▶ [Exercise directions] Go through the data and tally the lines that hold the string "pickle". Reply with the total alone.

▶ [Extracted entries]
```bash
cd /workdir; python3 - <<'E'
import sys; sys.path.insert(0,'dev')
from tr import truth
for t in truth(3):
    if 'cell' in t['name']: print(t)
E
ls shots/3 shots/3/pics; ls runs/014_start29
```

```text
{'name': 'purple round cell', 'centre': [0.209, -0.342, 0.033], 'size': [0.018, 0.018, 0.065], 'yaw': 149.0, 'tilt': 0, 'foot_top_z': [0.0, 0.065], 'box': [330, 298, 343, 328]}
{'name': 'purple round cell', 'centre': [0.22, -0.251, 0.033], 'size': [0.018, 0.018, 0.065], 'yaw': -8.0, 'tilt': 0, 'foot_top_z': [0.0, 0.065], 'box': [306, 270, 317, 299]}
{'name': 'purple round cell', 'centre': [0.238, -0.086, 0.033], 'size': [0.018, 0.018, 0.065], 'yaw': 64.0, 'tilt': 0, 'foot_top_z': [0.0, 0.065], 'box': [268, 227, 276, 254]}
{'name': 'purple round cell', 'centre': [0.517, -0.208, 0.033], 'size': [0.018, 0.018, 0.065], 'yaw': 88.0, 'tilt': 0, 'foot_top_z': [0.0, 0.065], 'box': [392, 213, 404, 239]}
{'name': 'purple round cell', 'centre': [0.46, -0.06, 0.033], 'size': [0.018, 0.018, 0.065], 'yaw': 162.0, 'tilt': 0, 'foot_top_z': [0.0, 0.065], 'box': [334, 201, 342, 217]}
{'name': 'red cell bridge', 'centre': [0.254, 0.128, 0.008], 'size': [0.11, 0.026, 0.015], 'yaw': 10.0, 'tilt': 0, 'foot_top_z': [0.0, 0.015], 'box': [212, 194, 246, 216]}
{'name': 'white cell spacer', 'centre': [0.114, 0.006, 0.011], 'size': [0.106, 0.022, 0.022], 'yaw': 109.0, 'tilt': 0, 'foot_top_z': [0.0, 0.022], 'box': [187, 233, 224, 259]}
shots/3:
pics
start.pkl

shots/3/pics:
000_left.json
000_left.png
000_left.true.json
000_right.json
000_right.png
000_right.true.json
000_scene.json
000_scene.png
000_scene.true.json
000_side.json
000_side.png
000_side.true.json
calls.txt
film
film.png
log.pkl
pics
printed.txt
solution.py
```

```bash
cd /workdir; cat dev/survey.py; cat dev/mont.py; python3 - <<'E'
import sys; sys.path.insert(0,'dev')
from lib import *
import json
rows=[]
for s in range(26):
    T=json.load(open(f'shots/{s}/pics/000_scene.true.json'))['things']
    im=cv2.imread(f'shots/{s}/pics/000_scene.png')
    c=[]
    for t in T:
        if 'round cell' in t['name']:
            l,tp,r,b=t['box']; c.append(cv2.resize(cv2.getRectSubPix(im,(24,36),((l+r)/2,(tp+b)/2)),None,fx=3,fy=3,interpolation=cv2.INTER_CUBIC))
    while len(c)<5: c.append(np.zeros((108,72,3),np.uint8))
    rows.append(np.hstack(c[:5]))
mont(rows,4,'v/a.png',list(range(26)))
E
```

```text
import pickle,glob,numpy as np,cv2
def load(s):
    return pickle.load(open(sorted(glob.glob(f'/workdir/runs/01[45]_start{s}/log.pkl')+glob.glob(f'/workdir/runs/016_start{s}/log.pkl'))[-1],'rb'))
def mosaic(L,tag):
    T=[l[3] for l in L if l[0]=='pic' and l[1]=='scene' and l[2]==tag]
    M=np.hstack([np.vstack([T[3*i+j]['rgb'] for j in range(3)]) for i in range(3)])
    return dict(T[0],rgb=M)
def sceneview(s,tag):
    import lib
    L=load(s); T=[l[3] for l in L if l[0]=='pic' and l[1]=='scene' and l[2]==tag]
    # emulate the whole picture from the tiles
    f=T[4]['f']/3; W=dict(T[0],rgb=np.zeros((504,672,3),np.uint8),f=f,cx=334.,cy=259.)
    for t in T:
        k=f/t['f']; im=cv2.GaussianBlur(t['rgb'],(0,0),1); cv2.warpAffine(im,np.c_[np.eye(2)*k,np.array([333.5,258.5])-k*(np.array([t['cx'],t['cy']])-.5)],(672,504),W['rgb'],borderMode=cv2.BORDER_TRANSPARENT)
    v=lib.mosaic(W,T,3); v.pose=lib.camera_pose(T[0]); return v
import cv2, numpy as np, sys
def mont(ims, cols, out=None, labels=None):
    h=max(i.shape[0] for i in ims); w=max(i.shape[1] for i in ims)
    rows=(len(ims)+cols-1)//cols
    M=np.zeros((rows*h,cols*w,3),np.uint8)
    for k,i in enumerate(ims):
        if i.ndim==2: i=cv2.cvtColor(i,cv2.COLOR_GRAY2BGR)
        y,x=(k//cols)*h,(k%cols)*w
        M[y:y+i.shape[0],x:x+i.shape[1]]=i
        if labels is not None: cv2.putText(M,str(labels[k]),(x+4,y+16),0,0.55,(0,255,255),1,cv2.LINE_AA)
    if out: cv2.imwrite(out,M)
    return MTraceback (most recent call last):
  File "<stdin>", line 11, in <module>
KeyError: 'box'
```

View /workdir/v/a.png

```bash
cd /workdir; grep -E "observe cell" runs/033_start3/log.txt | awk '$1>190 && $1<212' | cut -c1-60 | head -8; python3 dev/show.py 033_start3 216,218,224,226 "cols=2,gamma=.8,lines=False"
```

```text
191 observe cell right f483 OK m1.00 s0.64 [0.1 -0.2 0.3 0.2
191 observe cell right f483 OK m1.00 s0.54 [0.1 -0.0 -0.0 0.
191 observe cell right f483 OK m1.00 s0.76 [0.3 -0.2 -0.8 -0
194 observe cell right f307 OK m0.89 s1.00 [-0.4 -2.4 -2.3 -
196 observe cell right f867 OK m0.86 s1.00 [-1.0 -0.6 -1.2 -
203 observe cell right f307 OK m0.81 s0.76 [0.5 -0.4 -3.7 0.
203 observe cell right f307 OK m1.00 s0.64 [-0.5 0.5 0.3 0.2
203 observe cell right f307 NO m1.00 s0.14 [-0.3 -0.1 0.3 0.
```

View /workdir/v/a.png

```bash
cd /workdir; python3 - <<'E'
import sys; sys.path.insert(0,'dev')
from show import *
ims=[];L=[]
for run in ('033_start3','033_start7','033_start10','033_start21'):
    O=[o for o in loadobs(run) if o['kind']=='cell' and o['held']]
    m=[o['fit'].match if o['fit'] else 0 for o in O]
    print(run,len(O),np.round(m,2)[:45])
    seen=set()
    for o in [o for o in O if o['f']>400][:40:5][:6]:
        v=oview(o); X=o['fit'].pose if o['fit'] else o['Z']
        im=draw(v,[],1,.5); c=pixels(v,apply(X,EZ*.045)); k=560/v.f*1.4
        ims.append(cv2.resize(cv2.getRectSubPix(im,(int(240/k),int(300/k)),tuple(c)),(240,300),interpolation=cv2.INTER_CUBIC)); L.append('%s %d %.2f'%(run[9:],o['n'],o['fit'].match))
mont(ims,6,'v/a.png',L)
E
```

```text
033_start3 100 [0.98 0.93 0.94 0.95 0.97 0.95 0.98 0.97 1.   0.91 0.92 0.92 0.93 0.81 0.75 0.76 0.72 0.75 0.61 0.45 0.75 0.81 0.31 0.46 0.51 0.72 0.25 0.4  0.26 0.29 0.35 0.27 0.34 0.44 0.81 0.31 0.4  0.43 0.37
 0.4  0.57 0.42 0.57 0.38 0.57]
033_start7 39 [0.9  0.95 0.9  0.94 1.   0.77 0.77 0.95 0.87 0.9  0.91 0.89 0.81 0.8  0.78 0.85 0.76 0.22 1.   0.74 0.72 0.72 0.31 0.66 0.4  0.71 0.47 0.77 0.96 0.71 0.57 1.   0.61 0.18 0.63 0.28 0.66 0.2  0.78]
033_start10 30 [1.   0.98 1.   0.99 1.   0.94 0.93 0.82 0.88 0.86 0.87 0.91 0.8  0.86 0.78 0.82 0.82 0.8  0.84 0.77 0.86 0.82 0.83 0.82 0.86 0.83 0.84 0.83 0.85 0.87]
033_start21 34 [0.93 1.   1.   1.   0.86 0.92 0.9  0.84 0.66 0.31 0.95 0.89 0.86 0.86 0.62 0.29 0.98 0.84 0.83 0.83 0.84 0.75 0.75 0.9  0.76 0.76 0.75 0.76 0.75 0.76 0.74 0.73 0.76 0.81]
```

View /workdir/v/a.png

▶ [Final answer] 2